Resolve to Take the Time to Change your Life
Wednesday, January 2nd, 2008By: Skip Johnson
Douglasville Gold’s Gym Managing Partner
Do You Need A Change?
There comes a time for each of us, whether it is through a sickness, a divorce, a death of someone close to us, a financial hardship, or some other crisis, that we will each say, “It’s time. It’s time for a change. It’s time to find out who I really am, who I really can be, and it’s time to take my life to a level that I have never known before. It’s time for a new me.”
I See Health And Fitness Changes In Douglasville Everyday
As an owner in a health and fitness facility, I am privileged to get to witness these great changes in peoples’ lives on a regular basis (I have often said that aside from the ministry–and I was a young adult Sunday School teacher for twelve years–the health and fitness business makes more of a difference in peoples’ lives than any business I can think of).
The Emotional Benefits Of Fitness Are Surprising
When people walk in the door and tell us that they are ready to see what they can do with themselves physically, they are seldom prepared for what will happen emotionally when they commit themselves to an exercise program. In fact, recent clinical research has shown that exercise is often as effective as therapy for improving the lives of patients who are suffering from depression.
Your Magic Bullet
Additionally, exercise has been found to have dramatic effects on the lives of persons who live with illnesses from anxiety to diabetes and from high blood pressure to insomnia. It is the closest thing there is to a “magic bullet” for dealing with the physical and emotional difficulties of life. It simply “works”, but it takes you or me making a decision to make a change. It takes us saying, “I’m ready—it’s time.”
What’s Holding You Back?
But, we say, we don’t have time. Or we say that we don’t have the energy. Or we say that we have too many other pressing needs or we have too many other people counting on us and too many other commitments in our lives, and those are true. And, they always will be true. They always will be until we rise above our busy schedules and our commitments and our fears and our disbelief in ourselves and say, “It’s time.” Because time and convenience won’t come to us, so we must meet them halfway. They won’t come to us when “things settle down” or “the kids get in college” or “when we get a better job with better hours” or even when “we retire”.
What If You Could?
So if we want to begin an exercise program, then we set our daring goal and we begin looking at how responsibilities and events in our lives can be positioned to allow our goals to come to fruition. We start looking at the possibilities of what could happen for ourselves and the people in our lives through the achievement of these goals–and we start looking at how we can make choices to facilitate our starting and progressing into this new, exciting, rewarding chapter of our lives. We simply begin because the momentum of our decision that “it’s time” pushes us forward in a bold, unstoppable way. It’s time.

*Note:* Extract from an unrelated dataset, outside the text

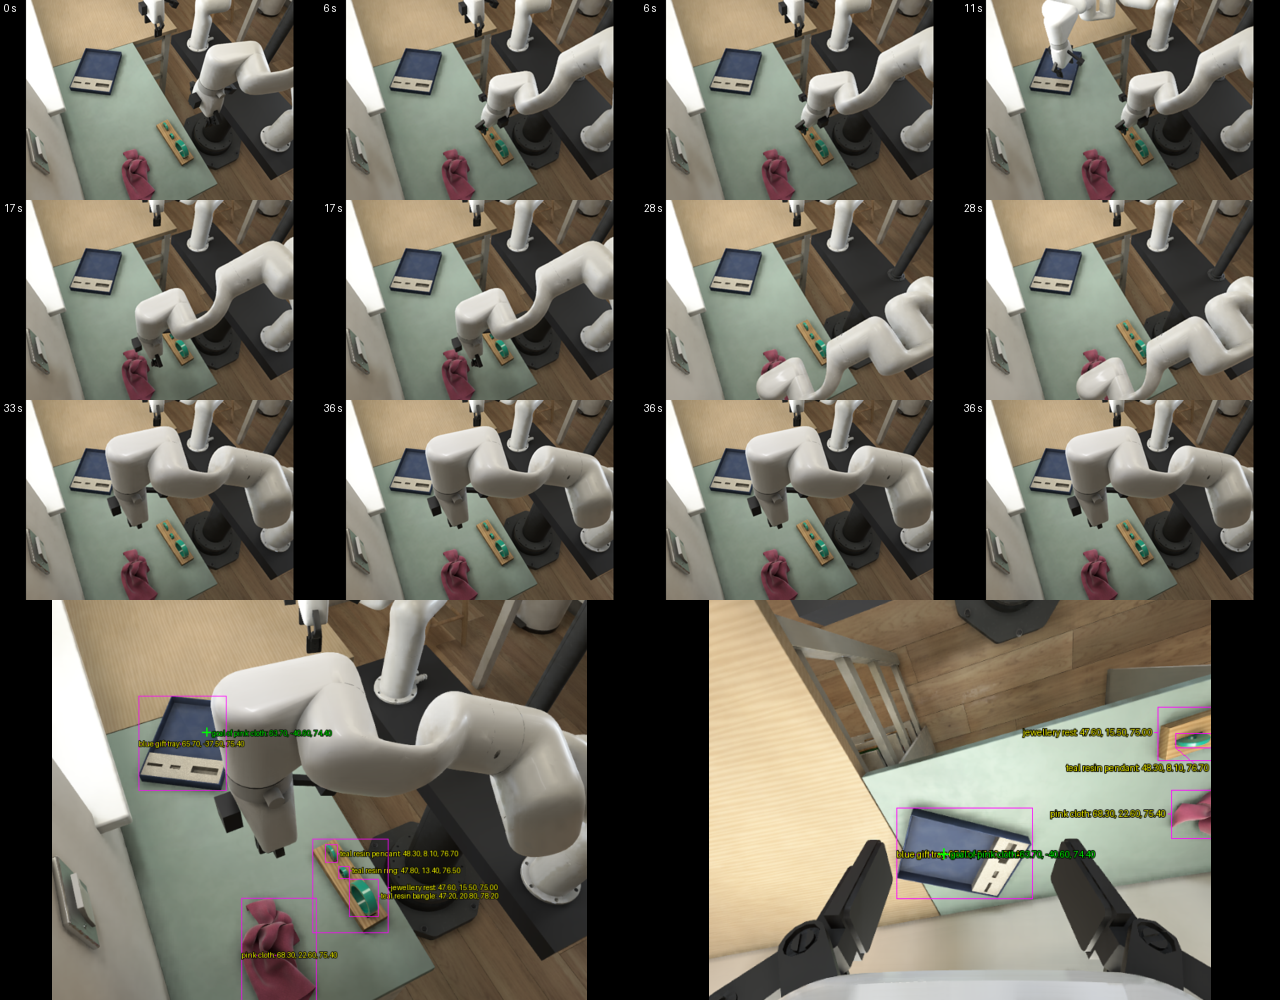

As we begin a new year, we make resolutions. But why not make a resolution today? Now. We’ll fail at some, and we’ll succeed at some. But one thing is for sure: the ability to make a resolution to change our lives through activity is within our grasp. All we have to do is take one small action to start good things happening. The many results of are “ripe for the picking”.
It All Starts With Your Decision
If you have never been involved in a consistent exercise program, or if it has been years since you have been active, the clock is ticking. The decision to start an exercise program will be one of the most powerful decisions you will make in your life. No Kidding. I see it every day. A decision to get fit and make regular exercise a habit is a force of nature.
It will positively affect every aspect of your life, your family’s lives and the lives of those that are important to you. Take a deep breath, step forward and begin. It’s time.

Research overwhelmingly shows that regular exercise lowers the risk for many diseases, enhances the functioning of virtually every physiological system in the human body and improves psychological well-being.